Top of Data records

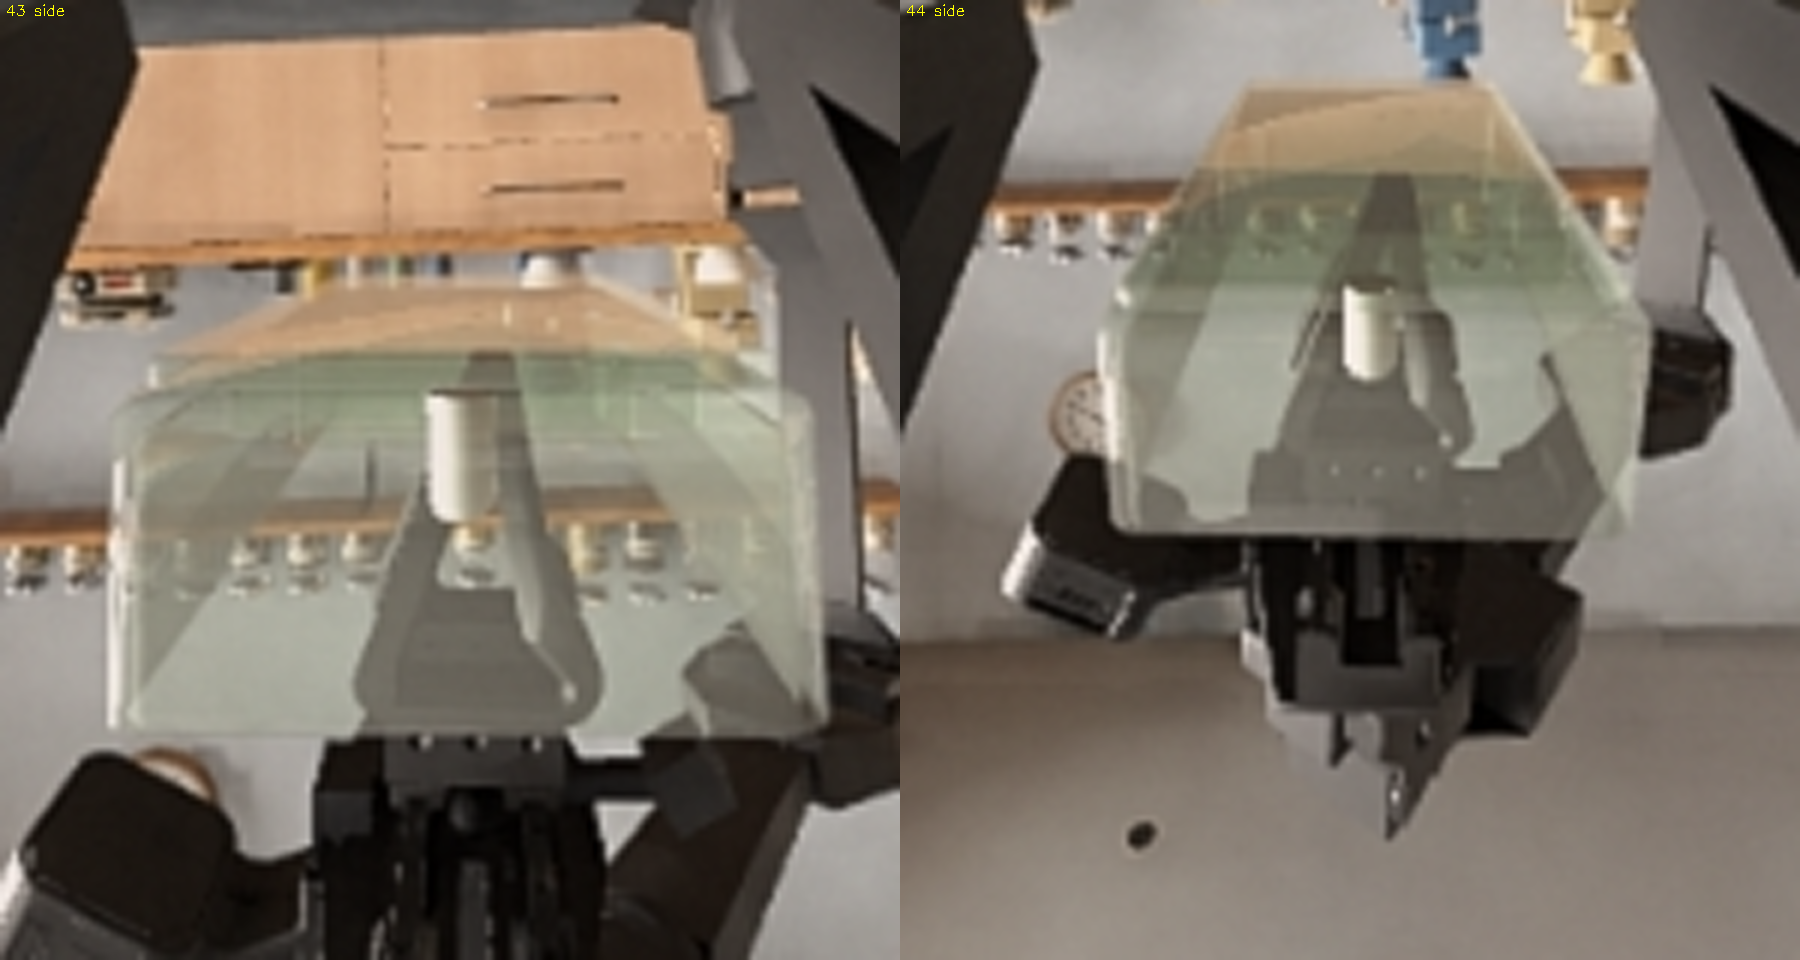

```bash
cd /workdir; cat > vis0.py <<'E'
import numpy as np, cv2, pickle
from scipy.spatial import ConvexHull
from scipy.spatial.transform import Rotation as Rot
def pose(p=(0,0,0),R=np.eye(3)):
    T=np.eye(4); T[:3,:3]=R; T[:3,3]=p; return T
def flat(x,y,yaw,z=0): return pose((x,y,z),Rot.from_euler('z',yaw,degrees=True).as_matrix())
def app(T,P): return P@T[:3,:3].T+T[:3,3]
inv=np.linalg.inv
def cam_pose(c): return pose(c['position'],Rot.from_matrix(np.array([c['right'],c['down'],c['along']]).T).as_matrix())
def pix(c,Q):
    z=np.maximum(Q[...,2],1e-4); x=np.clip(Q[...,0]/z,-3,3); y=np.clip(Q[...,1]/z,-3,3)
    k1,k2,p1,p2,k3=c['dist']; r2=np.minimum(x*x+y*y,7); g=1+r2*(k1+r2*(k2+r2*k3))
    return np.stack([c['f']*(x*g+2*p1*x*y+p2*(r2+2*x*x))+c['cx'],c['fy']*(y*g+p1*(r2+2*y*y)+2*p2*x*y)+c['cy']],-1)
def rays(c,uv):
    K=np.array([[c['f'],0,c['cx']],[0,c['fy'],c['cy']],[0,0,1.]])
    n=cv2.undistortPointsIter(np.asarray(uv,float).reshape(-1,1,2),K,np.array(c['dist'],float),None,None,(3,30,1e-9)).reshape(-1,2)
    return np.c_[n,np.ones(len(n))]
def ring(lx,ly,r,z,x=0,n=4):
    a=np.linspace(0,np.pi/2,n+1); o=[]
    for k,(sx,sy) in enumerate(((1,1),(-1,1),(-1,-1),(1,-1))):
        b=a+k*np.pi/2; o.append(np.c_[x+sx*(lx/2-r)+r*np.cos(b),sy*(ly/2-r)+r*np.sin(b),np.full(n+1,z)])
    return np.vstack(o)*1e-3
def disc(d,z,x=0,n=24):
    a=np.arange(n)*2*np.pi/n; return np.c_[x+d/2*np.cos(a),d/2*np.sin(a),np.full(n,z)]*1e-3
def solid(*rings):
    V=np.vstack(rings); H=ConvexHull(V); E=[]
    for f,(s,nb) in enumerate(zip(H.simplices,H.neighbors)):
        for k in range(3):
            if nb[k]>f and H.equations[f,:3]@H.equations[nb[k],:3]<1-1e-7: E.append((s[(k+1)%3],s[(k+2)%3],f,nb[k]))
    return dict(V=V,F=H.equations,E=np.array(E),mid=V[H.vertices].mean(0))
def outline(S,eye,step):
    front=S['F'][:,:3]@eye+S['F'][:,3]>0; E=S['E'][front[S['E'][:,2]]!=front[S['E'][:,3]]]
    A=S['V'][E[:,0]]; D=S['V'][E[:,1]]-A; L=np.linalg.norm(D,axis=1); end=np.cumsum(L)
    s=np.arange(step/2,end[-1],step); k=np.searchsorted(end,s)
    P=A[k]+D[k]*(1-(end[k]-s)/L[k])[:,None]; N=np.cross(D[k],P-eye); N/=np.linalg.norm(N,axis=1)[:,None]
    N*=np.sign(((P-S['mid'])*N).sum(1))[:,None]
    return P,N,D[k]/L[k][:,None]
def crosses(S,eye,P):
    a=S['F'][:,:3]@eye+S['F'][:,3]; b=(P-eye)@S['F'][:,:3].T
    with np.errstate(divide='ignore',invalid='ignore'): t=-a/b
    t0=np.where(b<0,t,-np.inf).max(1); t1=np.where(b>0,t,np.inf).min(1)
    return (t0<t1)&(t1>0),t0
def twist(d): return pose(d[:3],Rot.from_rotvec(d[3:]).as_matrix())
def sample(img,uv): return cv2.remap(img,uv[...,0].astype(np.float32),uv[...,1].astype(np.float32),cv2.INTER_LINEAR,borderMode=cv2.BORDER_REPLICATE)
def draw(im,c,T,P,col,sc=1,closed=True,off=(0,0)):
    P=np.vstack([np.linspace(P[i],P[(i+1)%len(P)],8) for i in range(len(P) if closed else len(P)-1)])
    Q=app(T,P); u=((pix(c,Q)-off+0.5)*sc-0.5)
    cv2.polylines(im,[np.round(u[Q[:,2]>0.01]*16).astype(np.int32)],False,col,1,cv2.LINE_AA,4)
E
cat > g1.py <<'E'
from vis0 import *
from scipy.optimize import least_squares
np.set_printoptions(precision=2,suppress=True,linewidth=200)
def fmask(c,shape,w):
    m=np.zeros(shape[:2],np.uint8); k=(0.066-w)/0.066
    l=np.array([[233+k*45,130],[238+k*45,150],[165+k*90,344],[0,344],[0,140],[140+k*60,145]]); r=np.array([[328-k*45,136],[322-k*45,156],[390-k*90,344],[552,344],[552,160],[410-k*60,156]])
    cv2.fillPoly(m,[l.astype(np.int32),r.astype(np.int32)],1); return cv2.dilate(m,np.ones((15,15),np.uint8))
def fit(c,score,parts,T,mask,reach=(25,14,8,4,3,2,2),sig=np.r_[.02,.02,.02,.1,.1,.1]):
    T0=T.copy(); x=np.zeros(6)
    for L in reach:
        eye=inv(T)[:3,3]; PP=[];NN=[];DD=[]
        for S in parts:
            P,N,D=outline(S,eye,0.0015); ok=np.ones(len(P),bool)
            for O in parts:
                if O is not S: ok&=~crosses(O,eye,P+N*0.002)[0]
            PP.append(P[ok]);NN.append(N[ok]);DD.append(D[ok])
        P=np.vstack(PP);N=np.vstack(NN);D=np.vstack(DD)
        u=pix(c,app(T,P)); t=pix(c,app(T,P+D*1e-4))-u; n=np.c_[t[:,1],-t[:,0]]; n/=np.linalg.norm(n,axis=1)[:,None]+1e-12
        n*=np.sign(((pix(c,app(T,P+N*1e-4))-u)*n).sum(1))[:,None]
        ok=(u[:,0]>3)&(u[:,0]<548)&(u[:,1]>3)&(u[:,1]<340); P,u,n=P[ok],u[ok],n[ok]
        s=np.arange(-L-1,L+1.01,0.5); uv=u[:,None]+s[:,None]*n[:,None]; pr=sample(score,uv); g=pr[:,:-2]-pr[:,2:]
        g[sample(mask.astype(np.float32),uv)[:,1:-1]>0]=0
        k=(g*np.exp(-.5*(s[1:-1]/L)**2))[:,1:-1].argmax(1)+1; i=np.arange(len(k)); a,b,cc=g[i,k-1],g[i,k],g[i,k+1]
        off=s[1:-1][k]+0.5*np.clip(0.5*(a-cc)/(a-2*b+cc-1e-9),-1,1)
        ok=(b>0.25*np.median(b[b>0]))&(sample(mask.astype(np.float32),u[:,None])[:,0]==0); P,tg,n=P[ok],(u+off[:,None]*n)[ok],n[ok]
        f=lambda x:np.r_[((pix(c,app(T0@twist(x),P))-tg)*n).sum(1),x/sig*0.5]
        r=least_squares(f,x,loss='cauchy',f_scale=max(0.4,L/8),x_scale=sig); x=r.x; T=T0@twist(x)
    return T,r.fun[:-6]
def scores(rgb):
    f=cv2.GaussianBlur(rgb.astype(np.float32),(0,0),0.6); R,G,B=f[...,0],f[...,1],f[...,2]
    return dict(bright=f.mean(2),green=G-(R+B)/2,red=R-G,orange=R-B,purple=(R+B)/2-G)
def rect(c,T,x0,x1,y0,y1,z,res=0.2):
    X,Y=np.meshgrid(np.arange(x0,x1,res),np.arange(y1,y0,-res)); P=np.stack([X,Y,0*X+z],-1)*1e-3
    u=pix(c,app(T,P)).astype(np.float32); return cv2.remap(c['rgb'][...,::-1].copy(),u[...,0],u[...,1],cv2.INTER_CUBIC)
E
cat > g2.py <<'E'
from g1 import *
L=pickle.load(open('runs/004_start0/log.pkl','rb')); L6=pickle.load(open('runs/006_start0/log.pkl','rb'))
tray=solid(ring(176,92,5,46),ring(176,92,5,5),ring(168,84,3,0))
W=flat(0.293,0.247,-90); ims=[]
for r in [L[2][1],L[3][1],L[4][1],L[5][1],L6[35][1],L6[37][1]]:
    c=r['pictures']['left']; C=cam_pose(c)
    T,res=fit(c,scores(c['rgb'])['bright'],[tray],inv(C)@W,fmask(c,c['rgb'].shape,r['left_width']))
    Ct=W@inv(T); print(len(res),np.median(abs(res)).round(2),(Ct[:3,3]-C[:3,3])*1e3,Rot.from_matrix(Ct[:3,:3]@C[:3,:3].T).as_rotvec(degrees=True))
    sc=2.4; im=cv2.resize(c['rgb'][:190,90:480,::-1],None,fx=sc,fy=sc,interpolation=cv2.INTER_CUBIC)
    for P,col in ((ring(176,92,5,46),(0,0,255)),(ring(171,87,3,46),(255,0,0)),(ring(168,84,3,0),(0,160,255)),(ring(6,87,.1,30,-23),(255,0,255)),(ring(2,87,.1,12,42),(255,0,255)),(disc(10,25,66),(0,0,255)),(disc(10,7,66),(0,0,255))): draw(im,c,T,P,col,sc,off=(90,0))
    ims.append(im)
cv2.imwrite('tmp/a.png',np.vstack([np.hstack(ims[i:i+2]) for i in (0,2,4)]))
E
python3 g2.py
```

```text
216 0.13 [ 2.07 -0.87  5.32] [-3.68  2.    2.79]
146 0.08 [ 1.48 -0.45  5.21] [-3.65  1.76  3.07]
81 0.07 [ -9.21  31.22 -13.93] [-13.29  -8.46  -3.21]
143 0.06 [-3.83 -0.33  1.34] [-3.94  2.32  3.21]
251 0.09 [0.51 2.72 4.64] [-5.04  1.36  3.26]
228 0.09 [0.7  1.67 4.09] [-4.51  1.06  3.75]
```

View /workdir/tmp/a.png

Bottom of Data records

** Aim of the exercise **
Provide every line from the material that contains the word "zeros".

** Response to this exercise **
    m=np.zeros(shape[:2],np.uint8); k=(0.066-w)/0.066
    T0=T.copy(); x=np.zeros(6)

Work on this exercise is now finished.